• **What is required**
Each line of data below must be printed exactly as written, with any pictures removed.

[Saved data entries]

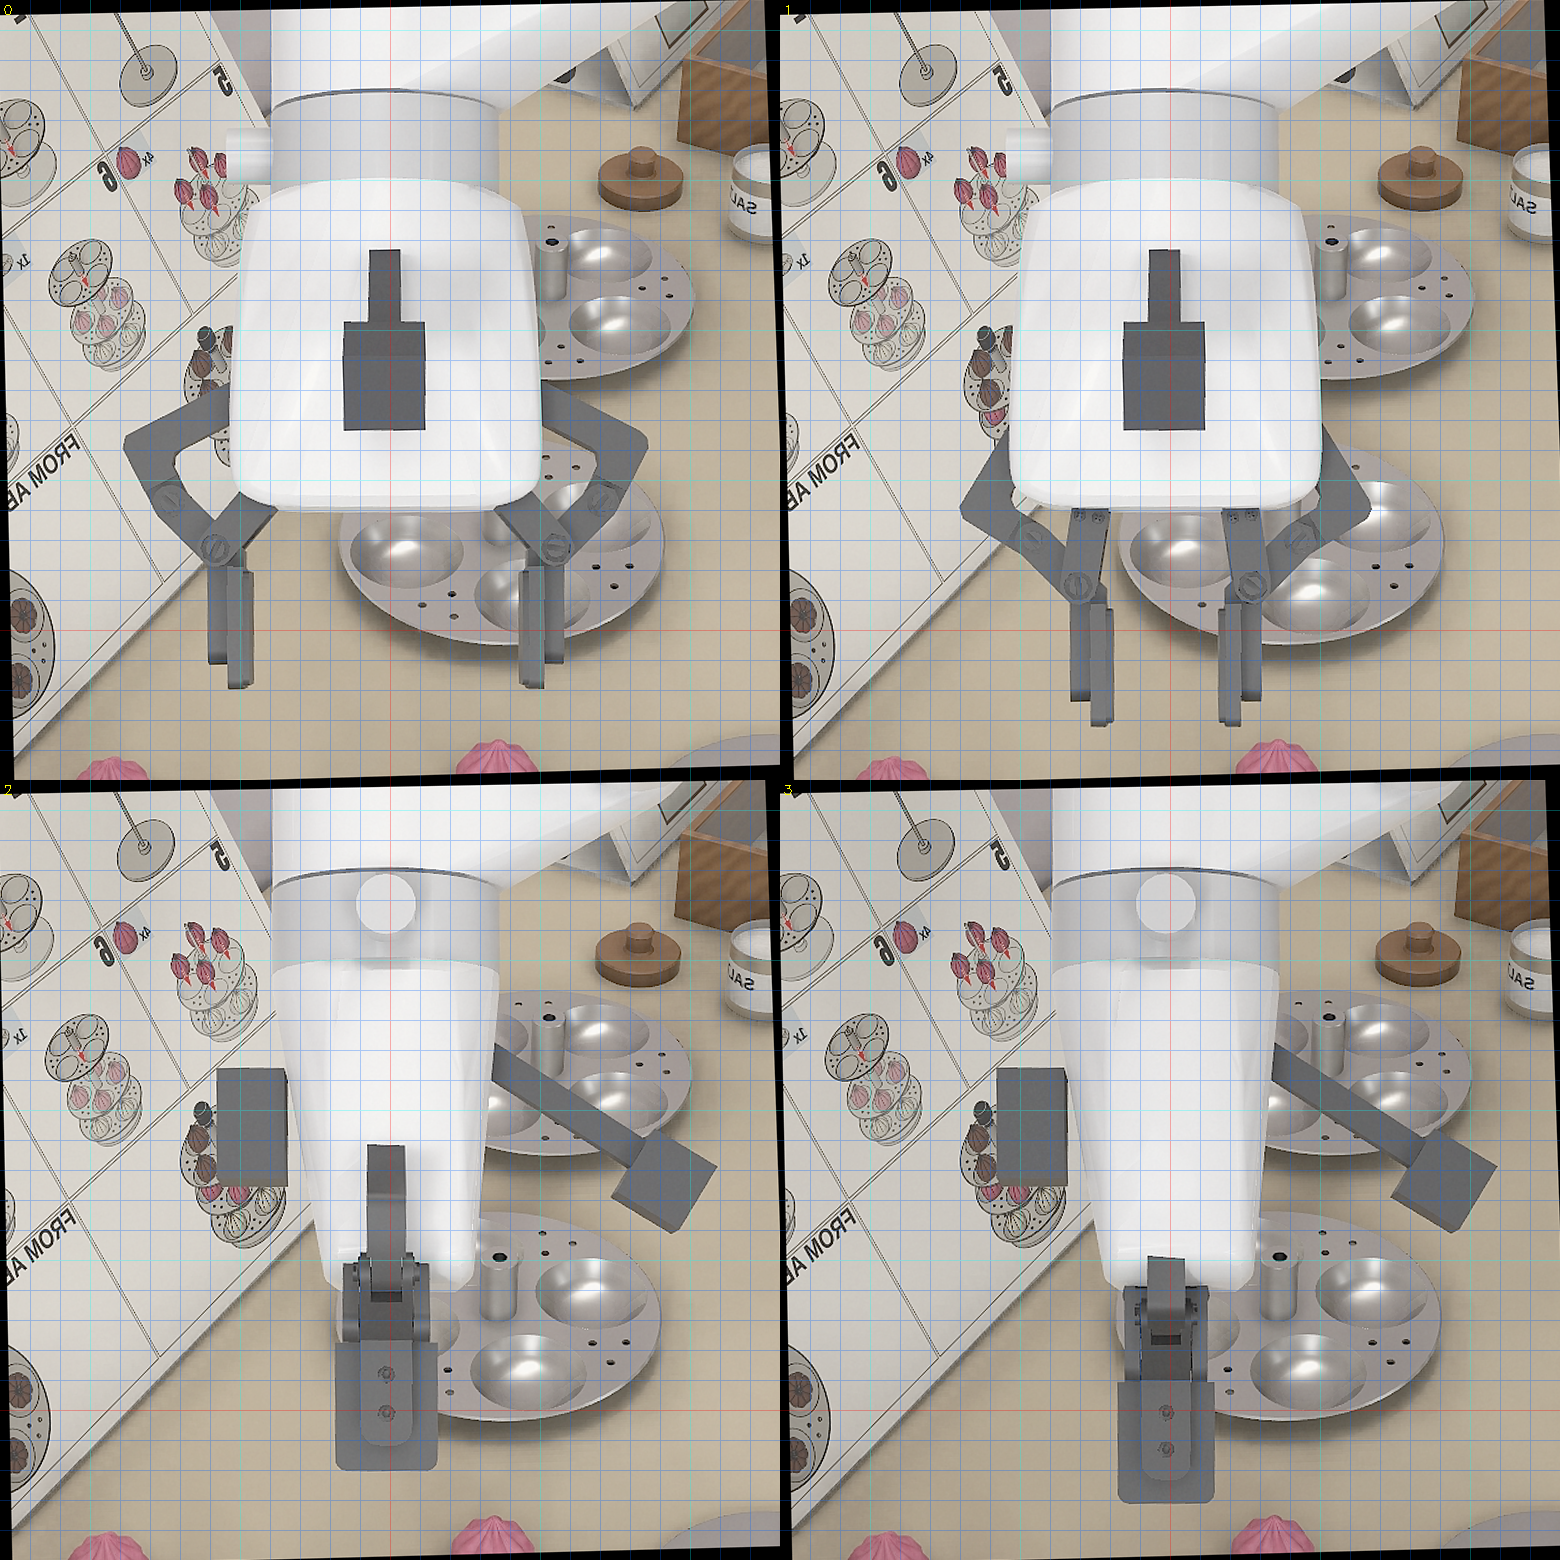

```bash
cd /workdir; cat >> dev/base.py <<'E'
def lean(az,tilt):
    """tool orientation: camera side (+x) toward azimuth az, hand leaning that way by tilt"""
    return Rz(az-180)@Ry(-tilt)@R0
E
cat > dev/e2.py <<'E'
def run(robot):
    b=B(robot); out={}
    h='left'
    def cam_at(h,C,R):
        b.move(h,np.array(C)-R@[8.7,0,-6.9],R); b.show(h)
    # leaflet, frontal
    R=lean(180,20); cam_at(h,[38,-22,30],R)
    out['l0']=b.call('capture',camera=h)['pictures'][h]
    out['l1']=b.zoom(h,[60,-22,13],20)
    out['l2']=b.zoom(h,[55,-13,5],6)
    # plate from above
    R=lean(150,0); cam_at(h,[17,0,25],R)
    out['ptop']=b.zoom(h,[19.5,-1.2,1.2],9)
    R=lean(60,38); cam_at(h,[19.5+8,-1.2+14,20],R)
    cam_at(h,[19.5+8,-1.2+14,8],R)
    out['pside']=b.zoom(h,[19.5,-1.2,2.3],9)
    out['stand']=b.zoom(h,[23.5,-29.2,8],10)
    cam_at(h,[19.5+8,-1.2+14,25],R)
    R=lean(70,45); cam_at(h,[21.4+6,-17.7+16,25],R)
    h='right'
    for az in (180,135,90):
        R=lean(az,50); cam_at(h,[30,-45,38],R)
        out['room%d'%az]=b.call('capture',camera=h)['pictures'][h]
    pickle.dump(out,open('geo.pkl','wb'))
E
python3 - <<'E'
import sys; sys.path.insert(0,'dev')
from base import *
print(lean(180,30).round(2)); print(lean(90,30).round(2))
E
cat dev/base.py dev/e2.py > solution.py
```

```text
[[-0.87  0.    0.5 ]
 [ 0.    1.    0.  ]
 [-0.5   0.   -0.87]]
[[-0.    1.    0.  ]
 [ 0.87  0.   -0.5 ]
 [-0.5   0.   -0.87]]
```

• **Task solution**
```bash
cd /workdir; cat >> dev/base.py <<'E'
def lean(az,tilt):
    """tool orientation: camera side (+x) toward azimuth az, hand leaning that way by tilt"""
    return Rz(az-180)@Ry(-tilt)@R0
E
cat > dev/e2.py <<'E'
def run(robot):
    b=B(robot); out={}
    h='left'
    def cam_at(h,C,R):
        b.move(h,np.array(C)-R@[8.7,0,-6.9],R); b.show(h)
    # leaflet, frontal
    R=lean(180,20); cam_at(h,[38,-22,30],R)
    out['l0']=b.call('capture',camera=h)['pictures'][h]
    out['l1']=b.zoom(h,[60,-22,13],20)
    out['l2']=b.zoom(h,[55,-13,5],6)
    # plate from above
    R=lean(150,0); cam_at(h,[17,0,25],R)
    out['ptop']=b.zoom(h,[19.5,-1.2,1.2],9)
    R=lean(60,38); cam_at(h,[19.5+8,-1.2+14,20],R)
    cam_at(h,[19.5+8,-1.2+14,8],R)
    out['pside']=b.zoom(h,[19.5,-1.2,2.3],9)
    out['stand']=b.zoom(h,[23.5,-29.2,8],10)
    cam_at(h,[19.5+8,-1.2+14,25],R)
    R=lean(70,45); cam_at(h,[21.4+6,-17.7+16,25],R)
    h='right'
    for az in (180,135,90):
        R=lean(az,50); cam_at(h,[30,-45,38],R)
        out['room%d'%az]=b.call('capture',camera=h)['pictures'][h]
    pickle.dump(out,open('geo.pkl','wb'))
E
python3 - <<'E'
import sys; sys.path.insert(0,'dev')
from base import *
print(lean(180,30).round(2)); print(lean(90,30).round(2))
E
cat dev/base.py dev/e2.py > solution.py
```

```text
[[-0.87  0.    0.5 ]
 [ 0.    1.    0.  ]
 [-0.5   0.   -0.87]]
[[-0.    1.    0.  ]
 [ 0.87  0.   -0.5 ]
 [-0.5   0.   -0.87]]
```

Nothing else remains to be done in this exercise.